The term VUCA, an acronym of Volatile, Uncertain, Complex and Ambiguous was originated by the American military to describe extreme conditions during warfare. VUCA has more recently been adopted by an increasing number of CEO’s and organisations as a framework to approach different types of challenging situations bought about due to external factors such as politics, economics, society, advancing technology and the environment. To provide insight on the relevance of VUCA for today’s leaders, and to highlight the importance of having the ability, skills and mindset to lead in VUCA world, the following list provides examples of each element:




liable to change rapidly and unpredictably, especially for the worse

We are more interconnected on a global scale than ever before and with this interconnectedness comes volatility. A recent example of volatility was seen in how the slowdown in China’s growth impacted financial markets this year and how those same global markets behaved following the UK’s ‘Brexit’ vote.  Terrorist attacks are another source of volatility that can destabilize economies and global relationships. For business this financial volatility can affects things like supply chain of products and components bought from overseas priced in local currencies and the selling of products in internationally. As these changes impact the global markets, leaders need be agile and responsive, having strategies in place to manage risk.
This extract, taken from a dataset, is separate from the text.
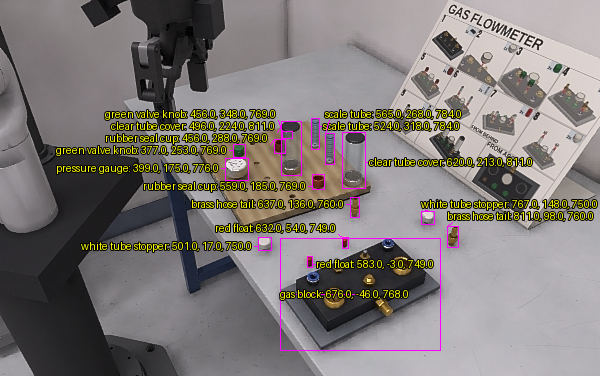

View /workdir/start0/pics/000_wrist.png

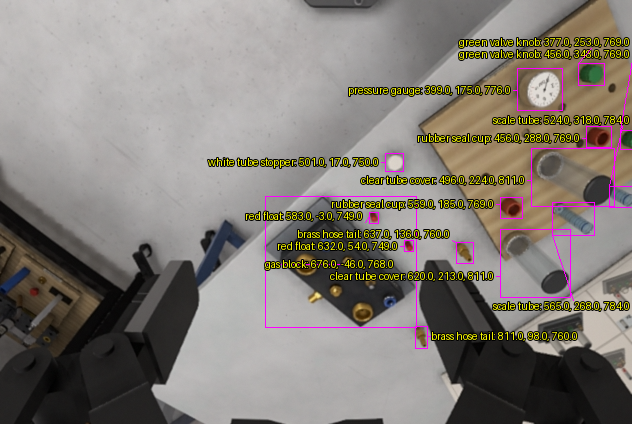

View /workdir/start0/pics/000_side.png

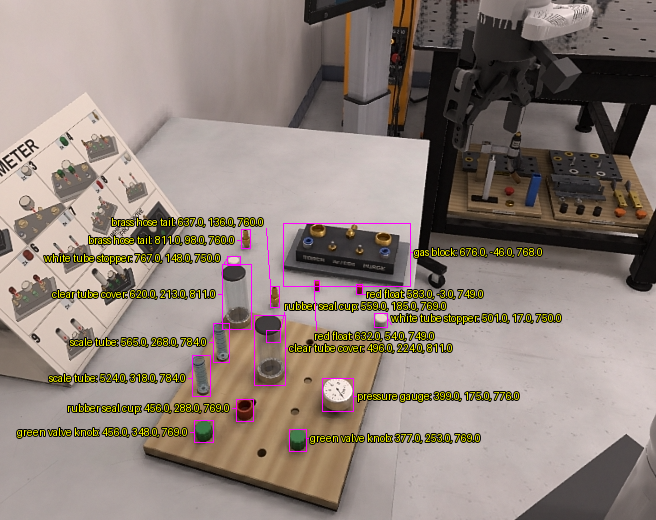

not able to be relied on; not known or definite

An example of uncertainty in the business world would be a competitor launching a new product and not understanding how the markets and your customer base will respond, which could impact your own product sales. This is nothing new but the impact of technology which has been a huge disrupter in many industries has meant that competitors are much harder to spot. We recently published a blog the looking at the changing face of Leadership Development, which cites disruptions seen in the taxi industry with the introduction of Uber, and the impact Airbnb has had on the hotel industry. Understanding uncertain challenges, and having a strategy to reduce impact of these situations can reduce adverse effects on your own product sales.



consisting of many different and connected parts

If your business operates internationally, you will be working within many different cultures and unique environments with differing regulations, this is a complex situation as there are many different and connected parts. Working internationally may mean that you need to adapt how your business operates. For example, a business may sell an unregulated product in one region, but in another region that product could be heavily regulated and taxed differently. To be prepared for leading in complex environments, leaders need to be able to see patterns in what’s happening with the bigger picture, as well as being able to understand the details while being agile enough to adapt to individual market needs.


open to more than one interpretation; not having one obvious meaning.

This element is all about facing the unknown, in a landscape where there are no simple answers, and multiple layers to problems and situations. There are many contributing factors to ambiguity in the modern world, but one which stands out is the pace of change. An example of this is globalisation which has seen organisations enter new markets quicker than ever before, often expanding in regions or markets unexplored in relation to their products. Dealing with ambiguity in this instance requires leaders to have a clear understanding of hypothetical outcomes, test them, ask questions of stakesholders with different perspectives and not jump to conclusions too quickly.

Learning more about VUCA, has opened my eyes to the rapidly changing and interconnected environment of modern business, giving me an understanding of the elements of VUCA that leaders face daily. The increased pressure and expectations placed on leaders to succeed means that they need the appropriate ability and mindset to navigate the challenges. To achieve success in today’s VUCA world, leaders must be agile, emotionally and mentally prepared, and have the appropriate interpersonal skills to manage uncertainty and risk. 

Emerging World recently launched the 2017 CISL Impact Benchmark Study, our most recent research on the long term impact of CISL Programmes. By mapping the leadership competencies against the VUCA model the study found that CISL programmes prepare employees to succeed in a VUCA world.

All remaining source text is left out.